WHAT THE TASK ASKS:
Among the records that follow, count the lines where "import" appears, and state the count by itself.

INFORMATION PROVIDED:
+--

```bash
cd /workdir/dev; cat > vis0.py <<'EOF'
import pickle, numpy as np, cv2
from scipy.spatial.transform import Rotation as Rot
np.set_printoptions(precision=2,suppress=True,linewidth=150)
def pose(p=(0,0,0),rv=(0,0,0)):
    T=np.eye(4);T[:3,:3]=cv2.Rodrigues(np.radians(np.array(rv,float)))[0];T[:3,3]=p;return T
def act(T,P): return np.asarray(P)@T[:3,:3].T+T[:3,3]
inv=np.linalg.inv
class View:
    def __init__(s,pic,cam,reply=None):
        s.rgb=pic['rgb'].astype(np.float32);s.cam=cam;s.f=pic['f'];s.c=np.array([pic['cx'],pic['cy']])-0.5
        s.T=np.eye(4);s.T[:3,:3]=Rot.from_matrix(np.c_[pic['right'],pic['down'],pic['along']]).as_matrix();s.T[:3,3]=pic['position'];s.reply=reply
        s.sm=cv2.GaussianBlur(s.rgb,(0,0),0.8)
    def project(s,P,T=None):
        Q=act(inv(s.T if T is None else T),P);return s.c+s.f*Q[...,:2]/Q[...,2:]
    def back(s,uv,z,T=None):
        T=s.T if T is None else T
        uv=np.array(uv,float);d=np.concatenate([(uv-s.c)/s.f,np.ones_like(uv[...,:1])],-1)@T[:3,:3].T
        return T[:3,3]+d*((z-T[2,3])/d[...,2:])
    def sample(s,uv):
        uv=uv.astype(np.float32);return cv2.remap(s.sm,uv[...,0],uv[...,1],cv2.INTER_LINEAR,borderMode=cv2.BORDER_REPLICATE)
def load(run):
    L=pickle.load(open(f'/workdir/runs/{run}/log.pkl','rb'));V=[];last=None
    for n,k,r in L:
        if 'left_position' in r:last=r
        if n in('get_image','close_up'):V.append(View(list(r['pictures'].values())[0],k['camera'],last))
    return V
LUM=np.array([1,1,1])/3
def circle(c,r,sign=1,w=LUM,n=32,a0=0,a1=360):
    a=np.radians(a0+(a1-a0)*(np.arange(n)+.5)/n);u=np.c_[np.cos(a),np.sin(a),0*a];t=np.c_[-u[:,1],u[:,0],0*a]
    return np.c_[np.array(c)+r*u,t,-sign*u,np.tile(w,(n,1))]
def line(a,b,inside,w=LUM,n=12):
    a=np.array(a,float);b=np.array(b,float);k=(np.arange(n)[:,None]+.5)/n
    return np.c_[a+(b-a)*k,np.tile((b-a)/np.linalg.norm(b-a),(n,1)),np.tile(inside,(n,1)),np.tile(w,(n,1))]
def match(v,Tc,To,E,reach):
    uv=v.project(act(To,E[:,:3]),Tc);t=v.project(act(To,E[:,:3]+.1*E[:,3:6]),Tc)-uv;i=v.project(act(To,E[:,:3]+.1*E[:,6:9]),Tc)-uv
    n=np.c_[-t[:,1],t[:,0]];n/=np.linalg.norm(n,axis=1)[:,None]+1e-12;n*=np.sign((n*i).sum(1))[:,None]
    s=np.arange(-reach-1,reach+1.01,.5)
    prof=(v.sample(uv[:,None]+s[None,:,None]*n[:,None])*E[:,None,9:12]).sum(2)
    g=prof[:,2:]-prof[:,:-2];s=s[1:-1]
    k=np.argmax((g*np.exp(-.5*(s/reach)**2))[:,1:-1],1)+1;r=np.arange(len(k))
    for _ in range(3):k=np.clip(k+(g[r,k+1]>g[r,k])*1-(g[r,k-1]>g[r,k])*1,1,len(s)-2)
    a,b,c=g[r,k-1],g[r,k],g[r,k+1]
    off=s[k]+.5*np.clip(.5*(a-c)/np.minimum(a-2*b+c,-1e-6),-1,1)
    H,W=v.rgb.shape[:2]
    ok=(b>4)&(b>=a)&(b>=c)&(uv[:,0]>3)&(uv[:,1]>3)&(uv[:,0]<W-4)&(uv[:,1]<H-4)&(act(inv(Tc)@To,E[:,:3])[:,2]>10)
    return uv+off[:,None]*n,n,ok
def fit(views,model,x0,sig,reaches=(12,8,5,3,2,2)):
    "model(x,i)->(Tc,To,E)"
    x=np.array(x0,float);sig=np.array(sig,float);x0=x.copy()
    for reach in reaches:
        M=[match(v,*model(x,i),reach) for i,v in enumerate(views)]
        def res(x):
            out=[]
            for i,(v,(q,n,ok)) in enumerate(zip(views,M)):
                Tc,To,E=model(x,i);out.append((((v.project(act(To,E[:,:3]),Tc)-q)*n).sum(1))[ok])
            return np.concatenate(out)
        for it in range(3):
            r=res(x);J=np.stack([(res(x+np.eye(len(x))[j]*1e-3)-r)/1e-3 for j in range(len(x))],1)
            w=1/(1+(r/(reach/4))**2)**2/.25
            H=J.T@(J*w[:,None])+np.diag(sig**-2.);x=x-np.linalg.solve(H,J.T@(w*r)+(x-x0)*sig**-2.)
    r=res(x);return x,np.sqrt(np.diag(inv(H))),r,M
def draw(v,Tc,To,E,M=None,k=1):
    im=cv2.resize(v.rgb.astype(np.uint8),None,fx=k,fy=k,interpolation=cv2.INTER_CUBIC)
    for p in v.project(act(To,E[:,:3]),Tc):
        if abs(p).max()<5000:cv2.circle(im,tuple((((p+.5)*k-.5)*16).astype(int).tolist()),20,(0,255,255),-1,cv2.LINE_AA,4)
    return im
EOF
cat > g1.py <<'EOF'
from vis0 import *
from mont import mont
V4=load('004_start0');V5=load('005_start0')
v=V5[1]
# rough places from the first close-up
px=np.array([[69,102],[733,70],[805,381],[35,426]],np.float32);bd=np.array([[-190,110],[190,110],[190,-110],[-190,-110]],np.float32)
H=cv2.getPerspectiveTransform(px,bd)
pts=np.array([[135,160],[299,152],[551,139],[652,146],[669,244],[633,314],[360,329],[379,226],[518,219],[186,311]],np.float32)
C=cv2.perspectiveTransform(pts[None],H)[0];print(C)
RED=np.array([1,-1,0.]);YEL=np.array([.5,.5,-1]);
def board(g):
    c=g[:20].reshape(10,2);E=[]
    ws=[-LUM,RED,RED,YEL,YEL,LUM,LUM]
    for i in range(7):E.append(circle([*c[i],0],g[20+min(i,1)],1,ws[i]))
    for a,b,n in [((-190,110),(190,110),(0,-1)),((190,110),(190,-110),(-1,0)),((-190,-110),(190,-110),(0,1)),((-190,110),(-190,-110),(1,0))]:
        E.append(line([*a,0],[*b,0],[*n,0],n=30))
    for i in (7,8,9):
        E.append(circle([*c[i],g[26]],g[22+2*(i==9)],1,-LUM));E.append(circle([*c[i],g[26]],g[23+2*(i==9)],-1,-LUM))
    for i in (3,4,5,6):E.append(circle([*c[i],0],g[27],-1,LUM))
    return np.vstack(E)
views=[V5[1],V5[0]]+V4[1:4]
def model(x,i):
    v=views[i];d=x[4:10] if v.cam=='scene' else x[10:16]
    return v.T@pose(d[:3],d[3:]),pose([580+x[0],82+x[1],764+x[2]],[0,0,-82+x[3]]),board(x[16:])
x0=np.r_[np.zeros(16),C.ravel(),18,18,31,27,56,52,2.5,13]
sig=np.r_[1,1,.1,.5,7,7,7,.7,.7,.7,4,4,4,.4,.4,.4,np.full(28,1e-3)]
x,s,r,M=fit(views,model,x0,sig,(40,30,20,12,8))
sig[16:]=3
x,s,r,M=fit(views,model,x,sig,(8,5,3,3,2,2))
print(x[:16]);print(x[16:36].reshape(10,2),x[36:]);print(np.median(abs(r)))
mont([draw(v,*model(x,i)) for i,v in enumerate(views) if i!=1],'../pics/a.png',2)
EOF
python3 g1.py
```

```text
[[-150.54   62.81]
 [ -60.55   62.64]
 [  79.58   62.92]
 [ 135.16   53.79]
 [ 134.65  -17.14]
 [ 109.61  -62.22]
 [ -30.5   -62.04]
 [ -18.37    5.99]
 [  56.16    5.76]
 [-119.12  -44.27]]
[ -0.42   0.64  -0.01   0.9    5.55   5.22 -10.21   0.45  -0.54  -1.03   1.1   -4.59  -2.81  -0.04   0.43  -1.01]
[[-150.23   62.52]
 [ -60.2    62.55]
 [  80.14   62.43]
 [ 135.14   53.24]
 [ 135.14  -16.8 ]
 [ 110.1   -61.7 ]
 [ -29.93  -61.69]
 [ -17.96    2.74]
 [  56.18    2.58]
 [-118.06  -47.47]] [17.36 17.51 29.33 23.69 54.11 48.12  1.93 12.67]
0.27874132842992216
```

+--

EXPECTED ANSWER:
4